Дело в том, что наше телевидение — очень злое. Ни в одной стране мира нет на телевидении столько негатива, сколько у нас. Если смотреть программу «Пусть говорят» каждый день, можно рехнуться от того, какие ужасы происходят в стране. И конечно, люди устали от агрессии. Когда слишком долго показываешь негатив — это надоедает. Невозможно все время кричать на ухо. Успех «Программы максимум», к сожалению, предопределил ее дальнейшую историю. Ее форма предопределила этот самый успех, но потом убила программу».

 

 

Кульминация «Программы максимум» — сюжет про абсолютное зло в станице Кущевская

 

Олег Ясаков

корреспондент «Программы максимум» с 2007 по 2011 год

 

«Когда я только пришел в «Максимум», с порога было ясно, что все в этой редакции считают, что они делают невероятно крутую программу, которая всех рвет. Которую все смотрят, которой завидуют, копируют, ненавидят. Каждый был уверен, что он участвует в чем-то очень важном. И это не нужно было подогревать искусственно — каждый понедельник, когда приносили рейтинги, было понятно, что это смотрят толпы людей.

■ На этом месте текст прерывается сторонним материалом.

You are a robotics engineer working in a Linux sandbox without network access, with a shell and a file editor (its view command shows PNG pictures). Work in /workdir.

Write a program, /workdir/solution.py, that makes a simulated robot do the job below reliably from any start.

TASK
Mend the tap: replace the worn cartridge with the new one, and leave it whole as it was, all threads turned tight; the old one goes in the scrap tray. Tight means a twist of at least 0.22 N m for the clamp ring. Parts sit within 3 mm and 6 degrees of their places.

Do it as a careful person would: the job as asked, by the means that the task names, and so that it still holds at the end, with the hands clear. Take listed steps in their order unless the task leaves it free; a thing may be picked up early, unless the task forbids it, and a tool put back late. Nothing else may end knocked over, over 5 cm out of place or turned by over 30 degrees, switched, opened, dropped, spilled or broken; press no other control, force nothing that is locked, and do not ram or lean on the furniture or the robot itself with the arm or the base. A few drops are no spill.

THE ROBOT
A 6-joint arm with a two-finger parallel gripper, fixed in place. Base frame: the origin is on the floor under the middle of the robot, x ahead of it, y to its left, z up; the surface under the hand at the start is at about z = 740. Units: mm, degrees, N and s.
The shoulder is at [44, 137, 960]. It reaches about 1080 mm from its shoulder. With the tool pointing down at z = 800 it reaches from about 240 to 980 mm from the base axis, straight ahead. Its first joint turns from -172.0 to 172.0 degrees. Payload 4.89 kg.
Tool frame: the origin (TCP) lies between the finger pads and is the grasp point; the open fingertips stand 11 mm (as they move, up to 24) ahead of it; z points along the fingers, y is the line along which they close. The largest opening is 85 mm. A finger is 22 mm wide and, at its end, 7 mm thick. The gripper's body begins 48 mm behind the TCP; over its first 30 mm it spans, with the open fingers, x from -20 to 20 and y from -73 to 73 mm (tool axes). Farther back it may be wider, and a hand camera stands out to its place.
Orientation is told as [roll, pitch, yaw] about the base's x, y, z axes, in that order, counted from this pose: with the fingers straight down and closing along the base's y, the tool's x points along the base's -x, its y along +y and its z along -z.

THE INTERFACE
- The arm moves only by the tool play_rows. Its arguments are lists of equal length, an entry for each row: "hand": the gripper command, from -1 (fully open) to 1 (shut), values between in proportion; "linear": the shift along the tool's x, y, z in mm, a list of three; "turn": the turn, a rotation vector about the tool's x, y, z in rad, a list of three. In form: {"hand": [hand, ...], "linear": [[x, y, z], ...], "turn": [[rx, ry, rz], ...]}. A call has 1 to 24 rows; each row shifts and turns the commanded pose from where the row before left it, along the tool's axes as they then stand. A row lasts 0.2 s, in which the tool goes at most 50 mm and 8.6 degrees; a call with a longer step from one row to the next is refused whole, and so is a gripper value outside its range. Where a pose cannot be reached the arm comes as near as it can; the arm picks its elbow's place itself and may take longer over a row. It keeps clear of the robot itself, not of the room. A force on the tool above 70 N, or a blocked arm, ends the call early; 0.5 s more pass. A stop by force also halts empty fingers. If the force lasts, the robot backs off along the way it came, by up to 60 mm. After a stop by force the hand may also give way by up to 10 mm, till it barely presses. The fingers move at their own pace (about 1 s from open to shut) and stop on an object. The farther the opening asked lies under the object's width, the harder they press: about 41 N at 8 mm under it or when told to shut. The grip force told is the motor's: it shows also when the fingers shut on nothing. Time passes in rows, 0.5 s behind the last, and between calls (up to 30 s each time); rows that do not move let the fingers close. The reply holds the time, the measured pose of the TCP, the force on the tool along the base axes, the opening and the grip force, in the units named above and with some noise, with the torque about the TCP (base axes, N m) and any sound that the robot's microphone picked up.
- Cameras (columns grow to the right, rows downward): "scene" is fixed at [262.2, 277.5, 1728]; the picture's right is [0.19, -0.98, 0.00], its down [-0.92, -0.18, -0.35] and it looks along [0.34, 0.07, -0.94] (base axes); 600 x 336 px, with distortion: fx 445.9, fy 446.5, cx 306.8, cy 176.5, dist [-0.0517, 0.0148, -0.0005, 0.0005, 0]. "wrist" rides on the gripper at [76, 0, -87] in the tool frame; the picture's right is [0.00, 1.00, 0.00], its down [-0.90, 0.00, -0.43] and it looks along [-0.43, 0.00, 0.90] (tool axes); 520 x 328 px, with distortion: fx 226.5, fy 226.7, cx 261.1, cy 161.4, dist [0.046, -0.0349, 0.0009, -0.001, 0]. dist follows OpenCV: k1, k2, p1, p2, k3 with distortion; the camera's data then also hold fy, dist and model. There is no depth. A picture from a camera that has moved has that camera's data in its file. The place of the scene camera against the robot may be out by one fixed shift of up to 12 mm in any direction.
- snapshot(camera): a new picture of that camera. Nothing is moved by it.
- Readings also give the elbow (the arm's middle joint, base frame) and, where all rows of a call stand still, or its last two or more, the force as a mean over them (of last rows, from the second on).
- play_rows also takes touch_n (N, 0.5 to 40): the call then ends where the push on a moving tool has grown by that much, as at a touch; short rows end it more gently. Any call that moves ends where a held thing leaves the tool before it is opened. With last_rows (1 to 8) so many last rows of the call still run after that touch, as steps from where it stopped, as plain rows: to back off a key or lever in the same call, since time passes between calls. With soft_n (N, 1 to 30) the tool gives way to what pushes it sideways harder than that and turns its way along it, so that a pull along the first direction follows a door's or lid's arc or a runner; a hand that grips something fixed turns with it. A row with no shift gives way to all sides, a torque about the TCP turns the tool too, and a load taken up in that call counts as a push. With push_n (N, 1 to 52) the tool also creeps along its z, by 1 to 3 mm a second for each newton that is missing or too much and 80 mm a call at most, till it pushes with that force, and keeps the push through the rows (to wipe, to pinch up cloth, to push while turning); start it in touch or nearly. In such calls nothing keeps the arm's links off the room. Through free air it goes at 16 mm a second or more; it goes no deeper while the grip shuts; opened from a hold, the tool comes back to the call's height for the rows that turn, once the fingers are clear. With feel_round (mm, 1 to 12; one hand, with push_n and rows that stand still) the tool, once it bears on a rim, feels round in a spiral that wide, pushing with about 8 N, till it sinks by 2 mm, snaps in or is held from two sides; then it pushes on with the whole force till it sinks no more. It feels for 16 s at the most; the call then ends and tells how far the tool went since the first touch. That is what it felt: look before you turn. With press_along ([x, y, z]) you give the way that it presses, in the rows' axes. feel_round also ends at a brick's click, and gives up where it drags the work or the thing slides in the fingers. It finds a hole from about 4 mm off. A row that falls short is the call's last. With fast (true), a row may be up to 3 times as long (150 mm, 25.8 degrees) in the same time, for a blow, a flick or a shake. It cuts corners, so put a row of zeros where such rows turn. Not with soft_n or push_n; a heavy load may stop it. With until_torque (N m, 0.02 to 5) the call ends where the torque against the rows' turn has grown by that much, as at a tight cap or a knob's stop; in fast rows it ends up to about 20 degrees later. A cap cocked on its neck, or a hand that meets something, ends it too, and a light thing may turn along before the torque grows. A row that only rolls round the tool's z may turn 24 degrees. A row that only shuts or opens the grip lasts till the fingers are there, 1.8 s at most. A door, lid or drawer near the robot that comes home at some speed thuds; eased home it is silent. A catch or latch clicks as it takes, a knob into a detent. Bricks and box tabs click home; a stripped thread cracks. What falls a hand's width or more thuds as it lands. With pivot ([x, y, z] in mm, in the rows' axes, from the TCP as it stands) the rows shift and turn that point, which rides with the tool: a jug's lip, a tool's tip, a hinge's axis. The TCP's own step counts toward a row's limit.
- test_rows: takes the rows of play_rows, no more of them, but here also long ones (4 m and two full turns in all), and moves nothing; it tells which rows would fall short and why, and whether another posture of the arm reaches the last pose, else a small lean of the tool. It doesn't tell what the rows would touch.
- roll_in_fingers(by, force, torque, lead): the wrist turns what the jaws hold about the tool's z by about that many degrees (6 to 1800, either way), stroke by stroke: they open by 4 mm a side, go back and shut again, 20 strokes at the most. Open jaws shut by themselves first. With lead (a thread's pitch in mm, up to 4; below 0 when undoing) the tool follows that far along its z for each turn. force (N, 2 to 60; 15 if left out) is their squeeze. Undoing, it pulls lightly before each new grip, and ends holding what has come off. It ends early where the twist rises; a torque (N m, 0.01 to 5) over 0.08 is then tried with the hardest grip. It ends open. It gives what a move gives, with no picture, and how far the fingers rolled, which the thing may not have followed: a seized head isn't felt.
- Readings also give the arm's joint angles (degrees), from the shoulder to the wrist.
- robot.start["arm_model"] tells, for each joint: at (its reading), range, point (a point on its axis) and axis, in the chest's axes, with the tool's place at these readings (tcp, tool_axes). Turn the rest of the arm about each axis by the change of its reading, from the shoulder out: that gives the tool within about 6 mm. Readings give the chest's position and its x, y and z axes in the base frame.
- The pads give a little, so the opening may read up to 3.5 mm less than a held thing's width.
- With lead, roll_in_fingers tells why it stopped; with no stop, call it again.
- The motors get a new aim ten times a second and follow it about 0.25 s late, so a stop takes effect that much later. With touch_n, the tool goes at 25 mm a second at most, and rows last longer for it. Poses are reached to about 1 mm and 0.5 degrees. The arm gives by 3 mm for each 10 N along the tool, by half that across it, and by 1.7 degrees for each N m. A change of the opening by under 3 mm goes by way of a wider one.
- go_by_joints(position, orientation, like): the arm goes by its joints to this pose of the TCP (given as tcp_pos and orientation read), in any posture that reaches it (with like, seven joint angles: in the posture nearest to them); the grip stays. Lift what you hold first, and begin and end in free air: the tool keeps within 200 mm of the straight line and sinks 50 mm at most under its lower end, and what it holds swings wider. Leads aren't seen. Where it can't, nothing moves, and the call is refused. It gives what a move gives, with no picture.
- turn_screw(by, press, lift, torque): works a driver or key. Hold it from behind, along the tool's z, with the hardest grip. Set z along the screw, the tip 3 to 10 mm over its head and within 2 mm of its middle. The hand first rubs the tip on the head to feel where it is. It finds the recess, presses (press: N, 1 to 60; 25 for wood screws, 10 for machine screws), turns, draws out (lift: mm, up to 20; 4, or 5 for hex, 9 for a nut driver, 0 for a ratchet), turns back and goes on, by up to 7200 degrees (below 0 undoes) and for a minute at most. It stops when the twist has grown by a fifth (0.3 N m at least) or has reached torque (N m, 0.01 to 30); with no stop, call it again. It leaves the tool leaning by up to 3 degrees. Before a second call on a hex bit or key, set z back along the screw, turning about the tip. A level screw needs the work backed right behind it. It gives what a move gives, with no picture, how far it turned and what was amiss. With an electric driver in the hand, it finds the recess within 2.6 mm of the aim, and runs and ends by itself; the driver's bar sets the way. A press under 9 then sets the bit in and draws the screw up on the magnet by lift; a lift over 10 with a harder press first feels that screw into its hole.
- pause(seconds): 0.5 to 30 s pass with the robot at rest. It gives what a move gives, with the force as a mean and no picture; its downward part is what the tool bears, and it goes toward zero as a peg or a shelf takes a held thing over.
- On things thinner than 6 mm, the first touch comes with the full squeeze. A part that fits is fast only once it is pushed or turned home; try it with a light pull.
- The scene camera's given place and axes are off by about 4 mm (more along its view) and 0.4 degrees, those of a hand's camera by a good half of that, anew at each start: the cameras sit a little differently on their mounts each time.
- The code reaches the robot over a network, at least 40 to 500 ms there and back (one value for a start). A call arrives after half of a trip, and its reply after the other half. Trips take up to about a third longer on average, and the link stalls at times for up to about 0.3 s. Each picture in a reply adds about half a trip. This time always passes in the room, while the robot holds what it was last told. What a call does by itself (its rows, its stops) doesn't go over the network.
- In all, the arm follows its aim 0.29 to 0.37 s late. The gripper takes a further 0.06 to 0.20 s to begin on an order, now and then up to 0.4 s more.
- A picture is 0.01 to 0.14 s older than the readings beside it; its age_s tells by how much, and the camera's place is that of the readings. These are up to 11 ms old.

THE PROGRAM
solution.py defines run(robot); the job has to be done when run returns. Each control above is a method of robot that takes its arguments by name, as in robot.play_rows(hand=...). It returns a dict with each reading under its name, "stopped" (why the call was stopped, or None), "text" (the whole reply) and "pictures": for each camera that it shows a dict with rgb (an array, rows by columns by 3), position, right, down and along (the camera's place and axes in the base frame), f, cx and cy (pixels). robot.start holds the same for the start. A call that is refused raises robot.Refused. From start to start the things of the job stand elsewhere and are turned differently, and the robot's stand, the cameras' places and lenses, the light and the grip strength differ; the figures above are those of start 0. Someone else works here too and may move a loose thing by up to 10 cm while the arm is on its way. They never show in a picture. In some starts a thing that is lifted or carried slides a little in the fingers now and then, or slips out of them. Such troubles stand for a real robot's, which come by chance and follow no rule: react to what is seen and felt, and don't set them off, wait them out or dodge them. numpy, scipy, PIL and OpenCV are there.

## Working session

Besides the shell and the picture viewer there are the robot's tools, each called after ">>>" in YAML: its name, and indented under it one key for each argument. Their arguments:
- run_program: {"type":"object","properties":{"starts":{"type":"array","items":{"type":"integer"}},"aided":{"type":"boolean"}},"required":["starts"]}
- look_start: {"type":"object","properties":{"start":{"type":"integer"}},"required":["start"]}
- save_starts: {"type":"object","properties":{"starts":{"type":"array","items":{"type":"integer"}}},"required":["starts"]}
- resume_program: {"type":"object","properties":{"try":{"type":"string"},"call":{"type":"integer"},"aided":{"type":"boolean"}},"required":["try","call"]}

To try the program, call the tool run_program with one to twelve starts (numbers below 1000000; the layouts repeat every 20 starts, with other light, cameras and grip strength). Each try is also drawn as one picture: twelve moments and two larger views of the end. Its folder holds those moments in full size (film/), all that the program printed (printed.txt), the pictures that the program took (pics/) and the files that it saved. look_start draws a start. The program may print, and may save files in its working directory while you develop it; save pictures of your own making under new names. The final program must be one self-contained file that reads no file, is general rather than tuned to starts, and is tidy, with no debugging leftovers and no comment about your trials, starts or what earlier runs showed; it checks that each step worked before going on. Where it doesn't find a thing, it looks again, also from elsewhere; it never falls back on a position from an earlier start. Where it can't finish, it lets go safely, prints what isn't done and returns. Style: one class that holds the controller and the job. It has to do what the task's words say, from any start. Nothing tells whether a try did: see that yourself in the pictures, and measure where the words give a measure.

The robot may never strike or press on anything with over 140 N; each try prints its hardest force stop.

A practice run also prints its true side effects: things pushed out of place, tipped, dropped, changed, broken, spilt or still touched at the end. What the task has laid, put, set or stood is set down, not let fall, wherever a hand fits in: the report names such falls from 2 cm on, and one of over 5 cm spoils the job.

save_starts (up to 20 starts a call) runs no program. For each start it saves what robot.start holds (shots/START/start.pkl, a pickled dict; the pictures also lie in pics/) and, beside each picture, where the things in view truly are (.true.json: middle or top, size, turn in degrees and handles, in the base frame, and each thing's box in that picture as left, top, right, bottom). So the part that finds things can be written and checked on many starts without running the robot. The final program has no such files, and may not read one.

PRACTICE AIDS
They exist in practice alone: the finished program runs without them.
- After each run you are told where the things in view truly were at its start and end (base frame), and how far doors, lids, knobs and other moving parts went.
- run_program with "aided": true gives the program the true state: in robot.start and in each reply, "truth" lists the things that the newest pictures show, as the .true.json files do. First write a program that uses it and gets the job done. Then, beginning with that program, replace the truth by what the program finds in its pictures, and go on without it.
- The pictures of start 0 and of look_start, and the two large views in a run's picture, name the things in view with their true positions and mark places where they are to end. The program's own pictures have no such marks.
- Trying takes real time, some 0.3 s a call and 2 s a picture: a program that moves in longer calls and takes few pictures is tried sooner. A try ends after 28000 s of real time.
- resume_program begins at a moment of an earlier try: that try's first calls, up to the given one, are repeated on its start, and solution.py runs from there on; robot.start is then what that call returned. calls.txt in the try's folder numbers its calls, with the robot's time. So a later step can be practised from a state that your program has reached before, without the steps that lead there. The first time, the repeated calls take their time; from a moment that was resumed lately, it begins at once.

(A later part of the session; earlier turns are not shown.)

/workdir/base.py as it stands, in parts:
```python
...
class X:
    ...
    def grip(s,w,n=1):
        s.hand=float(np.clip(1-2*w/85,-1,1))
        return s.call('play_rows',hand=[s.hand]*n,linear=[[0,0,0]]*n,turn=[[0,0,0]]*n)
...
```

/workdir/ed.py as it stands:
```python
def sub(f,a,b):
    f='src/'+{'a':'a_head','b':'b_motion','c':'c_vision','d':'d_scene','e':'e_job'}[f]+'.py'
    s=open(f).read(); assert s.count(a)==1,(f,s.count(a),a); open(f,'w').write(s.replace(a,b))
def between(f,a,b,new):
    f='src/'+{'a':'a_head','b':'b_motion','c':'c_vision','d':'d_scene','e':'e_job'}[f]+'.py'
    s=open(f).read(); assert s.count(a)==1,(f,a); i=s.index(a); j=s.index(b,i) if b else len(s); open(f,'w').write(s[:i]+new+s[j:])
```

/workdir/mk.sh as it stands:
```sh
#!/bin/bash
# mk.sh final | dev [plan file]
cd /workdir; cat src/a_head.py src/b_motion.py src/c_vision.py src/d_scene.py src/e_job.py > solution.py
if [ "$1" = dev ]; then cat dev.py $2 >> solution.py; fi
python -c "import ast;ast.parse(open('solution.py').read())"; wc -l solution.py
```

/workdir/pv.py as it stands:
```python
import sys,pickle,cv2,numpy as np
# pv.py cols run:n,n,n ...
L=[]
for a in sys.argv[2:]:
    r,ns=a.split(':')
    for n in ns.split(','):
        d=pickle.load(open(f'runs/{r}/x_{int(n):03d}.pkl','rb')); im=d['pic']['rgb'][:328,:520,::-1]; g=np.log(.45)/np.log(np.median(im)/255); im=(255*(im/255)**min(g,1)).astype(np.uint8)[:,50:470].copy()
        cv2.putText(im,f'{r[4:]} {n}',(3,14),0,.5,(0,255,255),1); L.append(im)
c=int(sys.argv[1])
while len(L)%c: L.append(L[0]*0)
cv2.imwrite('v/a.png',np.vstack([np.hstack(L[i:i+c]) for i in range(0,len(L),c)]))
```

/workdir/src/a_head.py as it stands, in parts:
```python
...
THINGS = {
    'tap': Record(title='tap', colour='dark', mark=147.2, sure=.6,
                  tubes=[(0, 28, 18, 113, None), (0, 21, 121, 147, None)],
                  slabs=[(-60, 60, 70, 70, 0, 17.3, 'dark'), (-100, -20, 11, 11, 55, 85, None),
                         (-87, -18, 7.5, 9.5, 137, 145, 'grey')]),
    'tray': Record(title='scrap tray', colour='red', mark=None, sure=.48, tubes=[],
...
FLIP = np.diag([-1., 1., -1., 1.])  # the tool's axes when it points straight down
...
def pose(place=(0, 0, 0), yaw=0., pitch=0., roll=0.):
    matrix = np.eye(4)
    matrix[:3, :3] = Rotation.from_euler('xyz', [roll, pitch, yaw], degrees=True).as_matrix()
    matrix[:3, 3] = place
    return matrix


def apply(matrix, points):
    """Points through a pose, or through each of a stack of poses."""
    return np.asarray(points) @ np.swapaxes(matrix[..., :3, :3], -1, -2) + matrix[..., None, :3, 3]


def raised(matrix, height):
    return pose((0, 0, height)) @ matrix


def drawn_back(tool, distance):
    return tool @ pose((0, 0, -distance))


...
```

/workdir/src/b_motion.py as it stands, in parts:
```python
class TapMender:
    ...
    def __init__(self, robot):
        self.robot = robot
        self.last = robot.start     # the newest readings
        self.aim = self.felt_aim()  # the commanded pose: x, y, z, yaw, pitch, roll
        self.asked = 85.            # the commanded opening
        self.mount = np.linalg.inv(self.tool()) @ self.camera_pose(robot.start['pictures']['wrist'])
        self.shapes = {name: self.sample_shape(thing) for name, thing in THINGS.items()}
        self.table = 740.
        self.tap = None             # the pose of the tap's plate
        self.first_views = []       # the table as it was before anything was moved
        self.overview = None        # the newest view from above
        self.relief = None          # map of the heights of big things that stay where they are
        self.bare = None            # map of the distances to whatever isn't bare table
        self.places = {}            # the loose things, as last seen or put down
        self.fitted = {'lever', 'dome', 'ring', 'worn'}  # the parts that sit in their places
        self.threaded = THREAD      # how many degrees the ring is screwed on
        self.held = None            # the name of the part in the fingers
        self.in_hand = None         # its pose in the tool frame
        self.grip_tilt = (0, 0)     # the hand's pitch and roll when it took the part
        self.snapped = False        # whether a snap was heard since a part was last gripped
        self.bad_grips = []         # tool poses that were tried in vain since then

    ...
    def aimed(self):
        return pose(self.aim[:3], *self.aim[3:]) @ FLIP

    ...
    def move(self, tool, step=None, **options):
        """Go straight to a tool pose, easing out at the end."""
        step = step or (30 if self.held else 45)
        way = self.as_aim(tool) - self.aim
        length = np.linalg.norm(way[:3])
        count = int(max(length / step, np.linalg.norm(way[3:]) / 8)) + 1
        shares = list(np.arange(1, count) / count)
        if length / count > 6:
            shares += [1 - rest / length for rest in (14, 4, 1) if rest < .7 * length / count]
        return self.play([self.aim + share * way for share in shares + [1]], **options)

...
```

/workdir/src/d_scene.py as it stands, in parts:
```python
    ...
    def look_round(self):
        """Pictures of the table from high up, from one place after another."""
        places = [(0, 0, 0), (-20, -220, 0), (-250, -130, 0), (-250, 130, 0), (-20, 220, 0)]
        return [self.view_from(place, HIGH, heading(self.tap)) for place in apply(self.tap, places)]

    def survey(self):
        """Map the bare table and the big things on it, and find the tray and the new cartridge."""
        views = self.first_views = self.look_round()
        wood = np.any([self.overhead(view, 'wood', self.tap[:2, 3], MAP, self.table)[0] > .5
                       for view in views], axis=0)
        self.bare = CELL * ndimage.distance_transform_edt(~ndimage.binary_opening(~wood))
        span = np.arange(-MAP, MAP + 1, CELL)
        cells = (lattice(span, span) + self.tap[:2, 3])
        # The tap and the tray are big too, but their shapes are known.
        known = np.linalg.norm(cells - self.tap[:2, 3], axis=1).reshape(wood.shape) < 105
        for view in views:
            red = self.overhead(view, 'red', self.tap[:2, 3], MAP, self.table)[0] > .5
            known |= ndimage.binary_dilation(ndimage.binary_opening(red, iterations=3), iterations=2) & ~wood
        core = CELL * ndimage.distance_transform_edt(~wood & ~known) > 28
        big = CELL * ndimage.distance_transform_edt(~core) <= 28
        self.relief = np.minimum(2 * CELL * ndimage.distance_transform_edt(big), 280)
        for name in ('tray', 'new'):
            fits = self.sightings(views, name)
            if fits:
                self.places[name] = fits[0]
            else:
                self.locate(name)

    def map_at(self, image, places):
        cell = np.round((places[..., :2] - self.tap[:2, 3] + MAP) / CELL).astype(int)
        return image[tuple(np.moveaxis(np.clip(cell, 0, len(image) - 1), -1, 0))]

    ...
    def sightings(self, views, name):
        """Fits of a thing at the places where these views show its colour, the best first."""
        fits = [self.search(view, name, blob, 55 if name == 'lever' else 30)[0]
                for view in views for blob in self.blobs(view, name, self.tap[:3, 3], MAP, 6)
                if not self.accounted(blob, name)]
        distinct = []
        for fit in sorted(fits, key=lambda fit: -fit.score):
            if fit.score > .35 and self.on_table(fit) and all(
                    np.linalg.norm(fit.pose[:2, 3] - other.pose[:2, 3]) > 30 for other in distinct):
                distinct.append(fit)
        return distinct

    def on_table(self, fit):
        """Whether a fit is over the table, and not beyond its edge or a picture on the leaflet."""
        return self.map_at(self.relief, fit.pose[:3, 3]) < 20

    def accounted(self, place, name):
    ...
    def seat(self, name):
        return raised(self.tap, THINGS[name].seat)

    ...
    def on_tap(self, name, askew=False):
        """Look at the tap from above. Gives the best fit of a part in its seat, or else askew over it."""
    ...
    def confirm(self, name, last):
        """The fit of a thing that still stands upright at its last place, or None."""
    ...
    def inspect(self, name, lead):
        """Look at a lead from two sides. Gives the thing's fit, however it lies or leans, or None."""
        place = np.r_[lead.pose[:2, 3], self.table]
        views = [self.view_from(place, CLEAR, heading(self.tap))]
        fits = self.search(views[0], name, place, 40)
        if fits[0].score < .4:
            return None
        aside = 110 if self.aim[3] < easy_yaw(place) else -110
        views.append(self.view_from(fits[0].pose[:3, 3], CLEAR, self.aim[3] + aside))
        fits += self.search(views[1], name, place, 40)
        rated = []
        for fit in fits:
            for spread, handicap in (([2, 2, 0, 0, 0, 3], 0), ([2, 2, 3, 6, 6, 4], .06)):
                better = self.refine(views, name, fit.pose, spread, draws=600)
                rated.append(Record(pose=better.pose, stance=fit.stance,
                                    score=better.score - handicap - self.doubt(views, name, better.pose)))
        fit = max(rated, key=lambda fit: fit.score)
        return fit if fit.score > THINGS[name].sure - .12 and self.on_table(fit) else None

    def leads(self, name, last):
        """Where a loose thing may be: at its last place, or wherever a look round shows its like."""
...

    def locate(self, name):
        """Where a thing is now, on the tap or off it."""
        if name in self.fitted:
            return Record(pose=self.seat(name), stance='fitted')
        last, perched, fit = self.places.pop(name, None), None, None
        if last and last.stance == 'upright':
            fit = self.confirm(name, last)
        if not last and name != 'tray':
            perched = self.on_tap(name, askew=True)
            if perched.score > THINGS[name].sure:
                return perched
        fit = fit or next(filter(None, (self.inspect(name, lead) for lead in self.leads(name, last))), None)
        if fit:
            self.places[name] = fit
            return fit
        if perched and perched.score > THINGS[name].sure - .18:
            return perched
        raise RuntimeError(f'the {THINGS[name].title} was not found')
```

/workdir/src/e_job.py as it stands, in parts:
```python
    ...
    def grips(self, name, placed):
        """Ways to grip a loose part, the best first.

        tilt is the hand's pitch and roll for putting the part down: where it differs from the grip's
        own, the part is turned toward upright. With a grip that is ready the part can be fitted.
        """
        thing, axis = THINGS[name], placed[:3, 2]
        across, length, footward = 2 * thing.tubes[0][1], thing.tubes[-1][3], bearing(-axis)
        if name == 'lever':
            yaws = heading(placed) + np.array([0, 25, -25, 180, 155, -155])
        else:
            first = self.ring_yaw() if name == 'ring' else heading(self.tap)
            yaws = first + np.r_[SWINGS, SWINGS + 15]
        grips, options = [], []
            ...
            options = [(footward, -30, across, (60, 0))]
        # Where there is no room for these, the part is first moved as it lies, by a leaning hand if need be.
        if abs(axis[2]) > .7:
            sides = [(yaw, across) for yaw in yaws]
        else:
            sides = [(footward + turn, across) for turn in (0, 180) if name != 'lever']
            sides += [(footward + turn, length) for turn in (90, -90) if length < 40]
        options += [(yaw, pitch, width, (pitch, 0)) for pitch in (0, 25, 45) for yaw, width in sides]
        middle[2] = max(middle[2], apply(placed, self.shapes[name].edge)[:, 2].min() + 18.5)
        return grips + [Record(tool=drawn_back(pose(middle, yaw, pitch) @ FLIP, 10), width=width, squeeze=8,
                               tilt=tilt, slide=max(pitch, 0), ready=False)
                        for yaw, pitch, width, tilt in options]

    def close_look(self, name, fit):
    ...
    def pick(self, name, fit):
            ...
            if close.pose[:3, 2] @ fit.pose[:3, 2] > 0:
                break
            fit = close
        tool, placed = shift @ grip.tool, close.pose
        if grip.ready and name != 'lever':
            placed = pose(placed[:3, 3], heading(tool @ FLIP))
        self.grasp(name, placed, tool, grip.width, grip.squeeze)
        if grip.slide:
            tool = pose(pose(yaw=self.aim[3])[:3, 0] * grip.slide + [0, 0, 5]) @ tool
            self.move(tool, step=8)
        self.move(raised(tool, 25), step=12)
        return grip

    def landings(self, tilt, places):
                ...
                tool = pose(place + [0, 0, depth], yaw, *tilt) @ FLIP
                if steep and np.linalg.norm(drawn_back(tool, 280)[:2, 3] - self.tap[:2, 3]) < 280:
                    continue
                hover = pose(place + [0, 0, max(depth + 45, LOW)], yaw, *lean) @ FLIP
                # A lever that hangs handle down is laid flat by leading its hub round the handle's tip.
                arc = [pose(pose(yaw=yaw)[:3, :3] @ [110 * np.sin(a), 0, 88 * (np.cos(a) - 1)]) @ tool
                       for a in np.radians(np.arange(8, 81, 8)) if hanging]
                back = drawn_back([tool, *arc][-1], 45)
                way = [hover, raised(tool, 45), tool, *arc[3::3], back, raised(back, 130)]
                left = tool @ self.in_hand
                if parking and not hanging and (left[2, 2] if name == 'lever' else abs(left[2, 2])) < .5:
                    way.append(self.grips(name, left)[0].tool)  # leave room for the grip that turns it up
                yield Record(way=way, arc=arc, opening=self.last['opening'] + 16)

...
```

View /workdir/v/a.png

Первый мой сюжет был о бурятском приграничном городе, где доведенные до отчаяния люди ходят в заброшенную вольфрамовую шахту, потому что иначе в этом городе вообще не выжить. В «Максимуме» была такая условная рубрика — «как страшно жить в России». И такие сюжеты выходили постоянно. Конечно, если смотреть на Россию глазами Пьяных, то это довольно несимпатичное зрелище. Это чиновничье корыстолюбие и беспредел, смерть невинных людей, а дальше безумие звезд и пляски на костях. Мы пользовались иногда не самыми красивыми приемами, но не в подлых целях. Люди, особенно в провинции, очень боятся. Ты включаешь камеру, а человек начинает говорить протокольными фразами, поэтому, чтобы показать жизнь такой, какой ты ее видишь, приходилось за ними подглядывать. Делалось это не ради дешевых сенсаций, а для того чтобы была видна реальная фактура. Хотя краски, конечно, сгущались.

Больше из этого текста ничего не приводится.